President Volodymyr Zelenskiy holds a marathon press event at a food market in Kyiv on October 10.
President Volodymyr Zelenskiy holds a marathon press event at a food market in Kyiv on October 10.

KYIV -- Craft beer. Tacos. Avocado toast. Shucked oysters.

In keeping with his unconventional image, Ukrainian President Volodymyr Zelenskiy took a different approach during a rare press event, inviting journalists to a hip new artisanal food hall in Kyiv to answer questions all day -- and into the evening.

The unusual setting for the October 10 event fits neatly into the unconventional image and style that helped propel Volodymyr Zelenskiy to the presidency earlier this year.

"It's definitely new, not standard. It fits with his persona," said Volodymyr Fesenko, a Kyiv political analyst. "His team thought the old way of doing news conferences was old and archaic."

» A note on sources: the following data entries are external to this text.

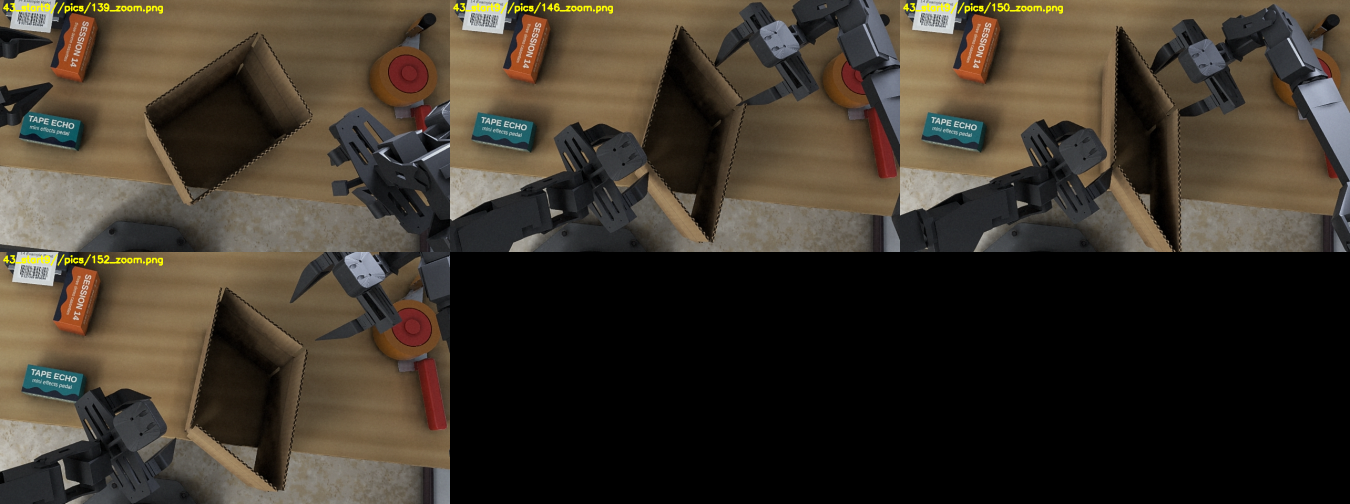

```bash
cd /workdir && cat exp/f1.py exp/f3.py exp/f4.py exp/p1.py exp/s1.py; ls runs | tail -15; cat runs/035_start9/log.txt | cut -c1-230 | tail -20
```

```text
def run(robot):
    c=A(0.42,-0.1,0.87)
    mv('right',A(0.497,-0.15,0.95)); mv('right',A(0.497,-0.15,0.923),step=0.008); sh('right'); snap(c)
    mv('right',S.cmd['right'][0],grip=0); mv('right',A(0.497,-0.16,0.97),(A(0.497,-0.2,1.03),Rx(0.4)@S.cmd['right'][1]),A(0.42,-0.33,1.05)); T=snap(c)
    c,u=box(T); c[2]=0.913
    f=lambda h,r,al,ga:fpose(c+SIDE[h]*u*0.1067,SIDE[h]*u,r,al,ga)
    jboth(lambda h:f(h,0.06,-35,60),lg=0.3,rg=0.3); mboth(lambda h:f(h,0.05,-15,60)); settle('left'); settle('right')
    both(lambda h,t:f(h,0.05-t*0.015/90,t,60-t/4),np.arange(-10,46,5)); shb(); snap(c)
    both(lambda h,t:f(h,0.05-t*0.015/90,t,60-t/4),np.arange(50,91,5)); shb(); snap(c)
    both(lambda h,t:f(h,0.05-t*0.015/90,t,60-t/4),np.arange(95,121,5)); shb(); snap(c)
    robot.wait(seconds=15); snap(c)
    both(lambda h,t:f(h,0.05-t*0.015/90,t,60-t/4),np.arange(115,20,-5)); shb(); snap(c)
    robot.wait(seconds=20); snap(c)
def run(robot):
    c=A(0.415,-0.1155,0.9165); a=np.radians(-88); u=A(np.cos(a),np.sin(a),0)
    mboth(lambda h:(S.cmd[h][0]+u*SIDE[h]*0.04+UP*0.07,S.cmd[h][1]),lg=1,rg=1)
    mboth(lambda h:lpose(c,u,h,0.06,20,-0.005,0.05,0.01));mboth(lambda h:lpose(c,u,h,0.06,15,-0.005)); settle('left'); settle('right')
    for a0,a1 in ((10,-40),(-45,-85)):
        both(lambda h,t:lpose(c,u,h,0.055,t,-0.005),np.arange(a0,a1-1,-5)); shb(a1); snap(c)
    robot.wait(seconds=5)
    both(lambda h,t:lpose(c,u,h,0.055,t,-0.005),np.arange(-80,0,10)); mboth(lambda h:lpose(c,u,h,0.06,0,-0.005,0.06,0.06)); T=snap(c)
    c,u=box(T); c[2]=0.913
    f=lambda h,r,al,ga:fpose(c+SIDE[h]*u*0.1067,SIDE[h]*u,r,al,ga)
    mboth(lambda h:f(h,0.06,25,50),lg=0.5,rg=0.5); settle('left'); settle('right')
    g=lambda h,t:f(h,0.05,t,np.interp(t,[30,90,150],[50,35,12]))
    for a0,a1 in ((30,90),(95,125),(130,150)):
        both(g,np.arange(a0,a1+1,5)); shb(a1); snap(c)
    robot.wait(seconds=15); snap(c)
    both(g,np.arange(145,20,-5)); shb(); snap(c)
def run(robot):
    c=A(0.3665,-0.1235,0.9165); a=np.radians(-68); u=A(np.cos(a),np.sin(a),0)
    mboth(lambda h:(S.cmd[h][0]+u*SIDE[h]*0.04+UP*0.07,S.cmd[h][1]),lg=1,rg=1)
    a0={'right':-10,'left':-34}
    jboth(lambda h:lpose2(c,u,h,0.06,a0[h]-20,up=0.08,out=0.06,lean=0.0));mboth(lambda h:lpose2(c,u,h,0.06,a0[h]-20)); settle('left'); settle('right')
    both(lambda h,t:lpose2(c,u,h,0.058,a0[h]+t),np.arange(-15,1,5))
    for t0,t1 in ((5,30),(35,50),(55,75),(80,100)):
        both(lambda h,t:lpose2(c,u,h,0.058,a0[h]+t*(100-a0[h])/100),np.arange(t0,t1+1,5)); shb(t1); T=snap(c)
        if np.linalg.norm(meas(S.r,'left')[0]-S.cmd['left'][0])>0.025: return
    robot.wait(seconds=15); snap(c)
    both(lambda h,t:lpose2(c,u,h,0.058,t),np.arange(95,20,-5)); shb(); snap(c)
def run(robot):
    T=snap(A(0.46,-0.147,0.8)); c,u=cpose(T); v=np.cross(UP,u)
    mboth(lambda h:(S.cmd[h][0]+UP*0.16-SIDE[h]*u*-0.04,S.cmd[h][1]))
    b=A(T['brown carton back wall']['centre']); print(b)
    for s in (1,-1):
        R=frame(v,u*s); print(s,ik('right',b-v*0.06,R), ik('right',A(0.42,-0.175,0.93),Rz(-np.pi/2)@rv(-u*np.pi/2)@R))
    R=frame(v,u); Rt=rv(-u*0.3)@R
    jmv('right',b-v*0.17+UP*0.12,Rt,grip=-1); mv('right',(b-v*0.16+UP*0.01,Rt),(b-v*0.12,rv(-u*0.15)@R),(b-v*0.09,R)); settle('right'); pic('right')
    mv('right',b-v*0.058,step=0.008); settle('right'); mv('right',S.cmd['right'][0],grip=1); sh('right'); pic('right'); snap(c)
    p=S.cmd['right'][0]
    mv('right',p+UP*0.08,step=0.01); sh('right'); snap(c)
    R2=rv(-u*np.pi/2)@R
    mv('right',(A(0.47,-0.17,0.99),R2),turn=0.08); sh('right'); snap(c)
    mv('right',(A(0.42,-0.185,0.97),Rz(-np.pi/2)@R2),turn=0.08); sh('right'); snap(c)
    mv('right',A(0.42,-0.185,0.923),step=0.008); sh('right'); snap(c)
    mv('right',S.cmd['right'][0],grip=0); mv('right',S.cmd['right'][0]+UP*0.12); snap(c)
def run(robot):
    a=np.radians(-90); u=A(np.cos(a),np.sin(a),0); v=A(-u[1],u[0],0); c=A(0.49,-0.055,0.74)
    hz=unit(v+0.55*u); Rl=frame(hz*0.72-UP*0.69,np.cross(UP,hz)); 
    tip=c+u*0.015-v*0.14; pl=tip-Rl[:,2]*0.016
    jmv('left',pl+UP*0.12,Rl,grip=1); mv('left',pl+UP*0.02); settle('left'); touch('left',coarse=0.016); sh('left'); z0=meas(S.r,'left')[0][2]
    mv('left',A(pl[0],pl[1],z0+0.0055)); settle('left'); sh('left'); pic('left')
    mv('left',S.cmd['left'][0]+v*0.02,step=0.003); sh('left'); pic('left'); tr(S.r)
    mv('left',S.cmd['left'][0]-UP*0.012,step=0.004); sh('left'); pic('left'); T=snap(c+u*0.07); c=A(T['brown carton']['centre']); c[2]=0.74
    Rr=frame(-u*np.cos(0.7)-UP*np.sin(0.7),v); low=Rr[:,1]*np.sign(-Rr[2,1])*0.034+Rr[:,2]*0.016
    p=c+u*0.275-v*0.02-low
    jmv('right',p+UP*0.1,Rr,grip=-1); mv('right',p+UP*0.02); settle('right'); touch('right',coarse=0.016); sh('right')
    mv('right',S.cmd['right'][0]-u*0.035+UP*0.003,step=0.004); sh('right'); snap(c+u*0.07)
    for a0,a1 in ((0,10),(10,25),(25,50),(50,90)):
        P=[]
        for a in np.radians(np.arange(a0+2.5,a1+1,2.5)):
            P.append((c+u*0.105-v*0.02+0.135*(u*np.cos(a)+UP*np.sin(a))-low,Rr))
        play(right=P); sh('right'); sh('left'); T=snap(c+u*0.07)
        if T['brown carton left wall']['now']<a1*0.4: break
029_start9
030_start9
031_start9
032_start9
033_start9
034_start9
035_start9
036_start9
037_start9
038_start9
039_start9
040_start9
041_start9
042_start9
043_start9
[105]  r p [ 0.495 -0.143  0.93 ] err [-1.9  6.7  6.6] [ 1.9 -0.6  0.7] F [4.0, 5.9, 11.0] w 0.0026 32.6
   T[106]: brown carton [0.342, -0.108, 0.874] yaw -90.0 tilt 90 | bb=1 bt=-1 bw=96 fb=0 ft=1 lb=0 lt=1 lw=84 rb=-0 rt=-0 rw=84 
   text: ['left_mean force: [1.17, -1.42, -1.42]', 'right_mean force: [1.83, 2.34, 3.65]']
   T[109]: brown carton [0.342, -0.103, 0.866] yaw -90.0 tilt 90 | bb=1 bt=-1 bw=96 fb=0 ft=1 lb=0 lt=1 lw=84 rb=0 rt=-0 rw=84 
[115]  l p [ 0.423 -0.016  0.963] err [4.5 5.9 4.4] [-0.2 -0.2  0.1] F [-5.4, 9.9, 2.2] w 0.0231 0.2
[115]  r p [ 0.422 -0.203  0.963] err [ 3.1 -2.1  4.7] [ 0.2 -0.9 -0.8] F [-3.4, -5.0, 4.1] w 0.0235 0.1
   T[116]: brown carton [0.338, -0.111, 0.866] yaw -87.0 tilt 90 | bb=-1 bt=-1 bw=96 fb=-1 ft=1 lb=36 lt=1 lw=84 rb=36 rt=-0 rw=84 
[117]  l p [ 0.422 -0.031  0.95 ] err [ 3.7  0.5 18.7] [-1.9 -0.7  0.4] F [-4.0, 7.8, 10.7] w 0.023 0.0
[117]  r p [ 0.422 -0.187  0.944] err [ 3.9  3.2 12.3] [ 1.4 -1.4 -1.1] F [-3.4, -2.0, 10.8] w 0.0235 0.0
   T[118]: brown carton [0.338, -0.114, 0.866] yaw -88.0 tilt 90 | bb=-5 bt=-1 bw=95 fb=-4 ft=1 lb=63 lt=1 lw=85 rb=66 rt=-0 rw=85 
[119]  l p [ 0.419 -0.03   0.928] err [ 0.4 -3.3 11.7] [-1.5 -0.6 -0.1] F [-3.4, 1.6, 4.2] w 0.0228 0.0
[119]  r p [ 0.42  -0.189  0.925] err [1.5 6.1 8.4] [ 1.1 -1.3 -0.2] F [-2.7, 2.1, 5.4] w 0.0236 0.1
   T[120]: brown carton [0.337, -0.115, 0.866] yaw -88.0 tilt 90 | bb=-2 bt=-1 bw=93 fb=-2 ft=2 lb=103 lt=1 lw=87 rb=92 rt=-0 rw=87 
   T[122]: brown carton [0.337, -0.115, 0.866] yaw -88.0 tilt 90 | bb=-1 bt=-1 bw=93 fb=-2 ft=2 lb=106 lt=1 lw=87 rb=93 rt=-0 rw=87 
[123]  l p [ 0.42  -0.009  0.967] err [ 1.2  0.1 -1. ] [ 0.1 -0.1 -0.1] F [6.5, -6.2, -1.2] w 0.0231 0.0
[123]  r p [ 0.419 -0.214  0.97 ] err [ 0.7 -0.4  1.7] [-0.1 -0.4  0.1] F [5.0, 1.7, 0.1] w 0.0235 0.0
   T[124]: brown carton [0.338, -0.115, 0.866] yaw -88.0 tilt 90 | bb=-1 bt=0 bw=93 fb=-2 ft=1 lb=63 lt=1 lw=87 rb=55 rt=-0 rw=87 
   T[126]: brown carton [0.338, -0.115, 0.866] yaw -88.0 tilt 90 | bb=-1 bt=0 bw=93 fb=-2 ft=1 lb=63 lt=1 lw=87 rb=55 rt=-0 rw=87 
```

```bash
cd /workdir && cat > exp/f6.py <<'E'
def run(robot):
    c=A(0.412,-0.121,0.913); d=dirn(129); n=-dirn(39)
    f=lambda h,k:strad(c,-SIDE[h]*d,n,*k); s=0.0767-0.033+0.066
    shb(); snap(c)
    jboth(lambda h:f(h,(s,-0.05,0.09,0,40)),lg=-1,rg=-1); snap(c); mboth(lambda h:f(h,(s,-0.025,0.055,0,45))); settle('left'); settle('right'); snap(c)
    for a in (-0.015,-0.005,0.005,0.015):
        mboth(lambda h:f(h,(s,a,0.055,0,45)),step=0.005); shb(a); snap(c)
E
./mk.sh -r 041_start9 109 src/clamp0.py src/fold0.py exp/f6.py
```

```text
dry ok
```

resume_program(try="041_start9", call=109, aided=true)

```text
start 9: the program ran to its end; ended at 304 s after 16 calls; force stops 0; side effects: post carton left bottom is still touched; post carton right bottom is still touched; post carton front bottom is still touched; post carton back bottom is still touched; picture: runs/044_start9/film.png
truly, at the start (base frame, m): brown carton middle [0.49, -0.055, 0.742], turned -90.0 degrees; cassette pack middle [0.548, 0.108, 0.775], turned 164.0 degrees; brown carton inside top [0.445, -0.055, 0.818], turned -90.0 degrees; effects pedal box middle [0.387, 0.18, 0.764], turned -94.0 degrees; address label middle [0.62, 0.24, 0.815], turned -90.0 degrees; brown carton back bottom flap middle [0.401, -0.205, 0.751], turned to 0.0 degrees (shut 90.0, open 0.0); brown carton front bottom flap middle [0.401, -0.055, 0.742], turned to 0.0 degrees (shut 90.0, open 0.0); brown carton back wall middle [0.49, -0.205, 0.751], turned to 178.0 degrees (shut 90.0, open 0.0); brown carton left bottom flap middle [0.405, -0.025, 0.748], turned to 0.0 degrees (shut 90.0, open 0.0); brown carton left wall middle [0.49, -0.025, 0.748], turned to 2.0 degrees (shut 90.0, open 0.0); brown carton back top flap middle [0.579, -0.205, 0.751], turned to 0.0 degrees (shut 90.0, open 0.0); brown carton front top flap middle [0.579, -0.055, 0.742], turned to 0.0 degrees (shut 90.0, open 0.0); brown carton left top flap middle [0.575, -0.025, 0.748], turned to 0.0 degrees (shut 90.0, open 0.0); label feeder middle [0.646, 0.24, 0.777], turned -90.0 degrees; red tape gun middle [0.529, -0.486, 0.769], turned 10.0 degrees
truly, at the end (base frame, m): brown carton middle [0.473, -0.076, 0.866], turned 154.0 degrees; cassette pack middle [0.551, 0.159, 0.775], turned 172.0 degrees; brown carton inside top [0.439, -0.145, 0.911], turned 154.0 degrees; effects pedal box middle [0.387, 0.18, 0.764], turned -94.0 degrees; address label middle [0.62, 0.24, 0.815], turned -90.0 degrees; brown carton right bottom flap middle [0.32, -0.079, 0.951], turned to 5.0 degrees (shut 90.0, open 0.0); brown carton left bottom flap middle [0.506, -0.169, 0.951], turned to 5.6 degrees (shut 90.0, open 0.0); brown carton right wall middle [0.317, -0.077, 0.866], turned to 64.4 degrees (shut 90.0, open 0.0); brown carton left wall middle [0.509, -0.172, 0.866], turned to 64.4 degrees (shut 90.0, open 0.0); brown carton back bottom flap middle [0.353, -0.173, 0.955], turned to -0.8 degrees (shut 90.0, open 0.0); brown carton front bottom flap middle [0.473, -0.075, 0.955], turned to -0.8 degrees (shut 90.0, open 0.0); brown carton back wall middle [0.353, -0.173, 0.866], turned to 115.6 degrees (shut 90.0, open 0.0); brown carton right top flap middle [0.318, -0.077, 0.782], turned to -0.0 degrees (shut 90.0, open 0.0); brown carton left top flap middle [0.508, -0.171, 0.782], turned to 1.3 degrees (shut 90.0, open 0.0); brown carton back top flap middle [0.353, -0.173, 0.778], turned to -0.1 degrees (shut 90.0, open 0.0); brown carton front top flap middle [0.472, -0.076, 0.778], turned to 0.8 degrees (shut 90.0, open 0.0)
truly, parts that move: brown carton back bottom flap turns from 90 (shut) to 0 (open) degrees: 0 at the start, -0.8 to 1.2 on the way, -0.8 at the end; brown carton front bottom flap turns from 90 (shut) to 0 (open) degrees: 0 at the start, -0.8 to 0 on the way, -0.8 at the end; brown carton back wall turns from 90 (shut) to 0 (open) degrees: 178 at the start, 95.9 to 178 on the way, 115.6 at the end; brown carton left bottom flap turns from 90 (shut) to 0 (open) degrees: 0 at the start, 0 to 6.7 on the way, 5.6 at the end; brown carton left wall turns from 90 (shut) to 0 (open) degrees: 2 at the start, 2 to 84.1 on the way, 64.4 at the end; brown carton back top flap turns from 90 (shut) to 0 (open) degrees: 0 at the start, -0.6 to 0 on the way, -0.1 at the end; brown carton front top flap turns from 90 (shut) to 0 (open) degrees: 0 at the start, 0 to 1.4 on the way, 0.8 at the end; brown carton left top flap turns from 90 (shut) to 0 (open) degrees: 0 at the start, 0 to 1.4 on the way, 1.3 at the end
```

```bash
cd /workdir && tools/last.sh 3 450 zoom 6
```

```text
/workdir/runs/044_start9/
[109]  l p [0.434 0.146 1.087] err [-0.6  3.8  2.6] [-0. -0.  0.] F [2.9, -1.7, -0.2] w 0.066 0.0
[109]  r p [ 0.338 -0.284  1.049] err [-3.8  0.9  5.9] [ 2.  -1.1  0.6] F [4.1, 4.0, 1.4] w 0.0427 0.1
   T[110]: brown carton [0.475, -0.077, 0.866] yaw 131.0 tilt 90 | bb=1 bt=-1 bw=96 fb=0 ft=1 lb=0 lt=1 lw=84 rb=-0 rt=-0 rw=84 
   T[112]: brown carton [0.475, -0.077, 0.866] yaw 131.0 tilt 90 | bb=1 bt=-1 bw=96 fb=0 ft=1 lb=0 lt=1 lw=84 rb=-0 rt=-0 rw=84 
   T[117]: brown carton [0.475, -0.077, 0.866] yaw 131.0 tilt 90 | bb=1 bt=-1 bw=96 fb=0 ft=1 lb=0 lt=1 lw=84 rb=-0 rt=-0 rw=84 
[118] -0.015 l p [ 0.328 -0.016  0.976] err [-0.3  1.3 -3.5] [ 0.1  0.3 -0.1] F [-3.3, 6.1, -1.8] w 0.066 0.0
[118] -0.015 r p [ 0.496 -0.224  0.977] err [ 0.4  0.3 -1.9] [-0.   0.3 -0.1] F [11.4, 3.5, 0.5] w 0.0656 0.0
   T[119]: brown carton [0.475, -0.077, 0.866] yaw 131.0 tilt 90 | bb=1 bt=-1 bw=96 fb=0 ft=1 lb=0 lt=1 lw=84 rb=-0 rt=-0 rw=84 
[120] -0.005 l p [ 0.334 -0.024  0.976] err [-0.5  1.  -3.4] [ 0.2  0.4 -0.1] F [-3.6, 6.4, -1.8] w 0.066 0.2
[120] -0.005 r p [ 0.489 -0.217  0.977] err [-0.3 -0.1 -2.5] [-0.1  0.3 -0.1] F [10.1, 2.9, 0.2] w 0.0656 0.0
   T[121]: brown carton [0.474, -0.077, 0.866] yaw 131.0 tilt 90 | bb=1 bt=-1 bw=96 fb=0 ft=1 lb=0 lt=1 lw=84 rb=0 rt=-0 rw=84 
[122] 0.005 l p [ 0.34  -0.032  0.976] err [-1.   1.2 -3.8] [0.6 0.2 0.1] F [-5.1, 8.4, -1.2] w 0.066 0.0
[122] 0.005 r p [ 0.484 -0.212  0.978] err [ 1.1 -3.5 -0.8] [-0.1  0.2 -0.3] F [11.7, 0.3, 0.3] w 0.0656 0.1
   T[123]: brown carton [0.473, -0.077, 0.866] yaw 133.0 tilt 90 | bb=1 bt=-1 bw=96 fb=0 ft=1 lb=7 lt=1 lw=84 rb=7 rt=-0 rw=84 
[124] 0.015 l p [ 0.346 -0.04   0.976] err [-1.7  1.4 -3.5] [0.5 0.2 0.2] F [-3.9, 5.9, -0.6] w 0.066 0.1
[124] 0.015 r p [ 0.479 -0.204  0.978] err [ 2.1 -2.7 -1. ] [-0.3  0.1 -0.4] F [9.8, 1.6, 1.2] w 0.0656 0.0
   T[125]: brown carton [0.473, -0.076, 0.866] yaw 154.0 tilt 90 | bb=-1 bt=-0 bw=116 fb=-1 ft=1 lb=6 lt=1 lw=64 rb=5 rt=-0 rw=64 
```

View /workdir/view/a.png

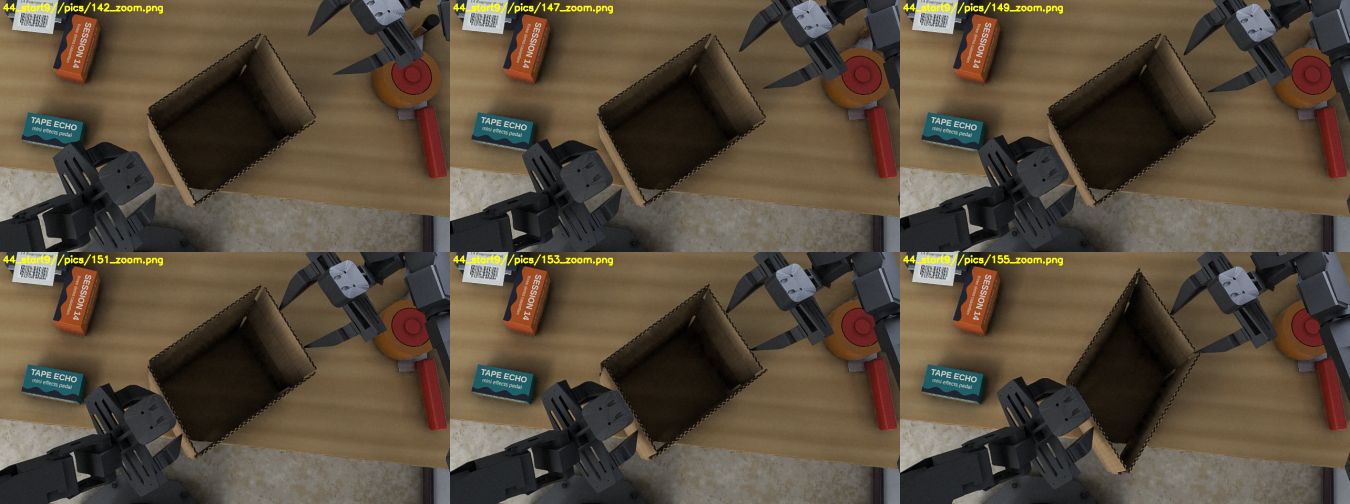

It also comes as he faces growing political pressure at home, as well as impeachment inquiries in Washington that have scrambled Ukraine-U.S. relations. All this at a time when Zelenskiy needs strong backing from the United States for his efforts to work with Moscow to end the war Kyiv is fighting against Russia-backed separatists in Ukraine's east.

"I'm the commander in chief, not a TV presenter," the former comic and television star, who has been criticized for his distance from the press, said in reminding people of the stature of his new position.

Seated at a rectangular wooden table on an open, second-floor balcony, Zelenskiy fielded questions from small groups of Ukrainian and foreign reporters, a format that more resembled a dinner-table conversation than a standard news conference. At one point, the table was set with a spread of Cokes, hamburgers, and French fries.

The elaborate event generated buzz for the novice president, but whether it will generate support is an open question.

On the open floor of the Kyiv Food Market, servers and chefs watched mostly with bored looks as reporters milled about and a few patrons wandered the hall, alternately peeking up at the table where Zelenskiy sat and scanning the options for Vietnamese pho, Kyiv-brewed India Pale Ale, and sushi rolls.

Popularity Takes A Hit

Vadym, a second-year student at the Kyiv University of Tourism, Economics, and Law, said he and his friend Masha did not know the Ukrainian president was holding a news conference when they decided to go to the newly opened venue to eat.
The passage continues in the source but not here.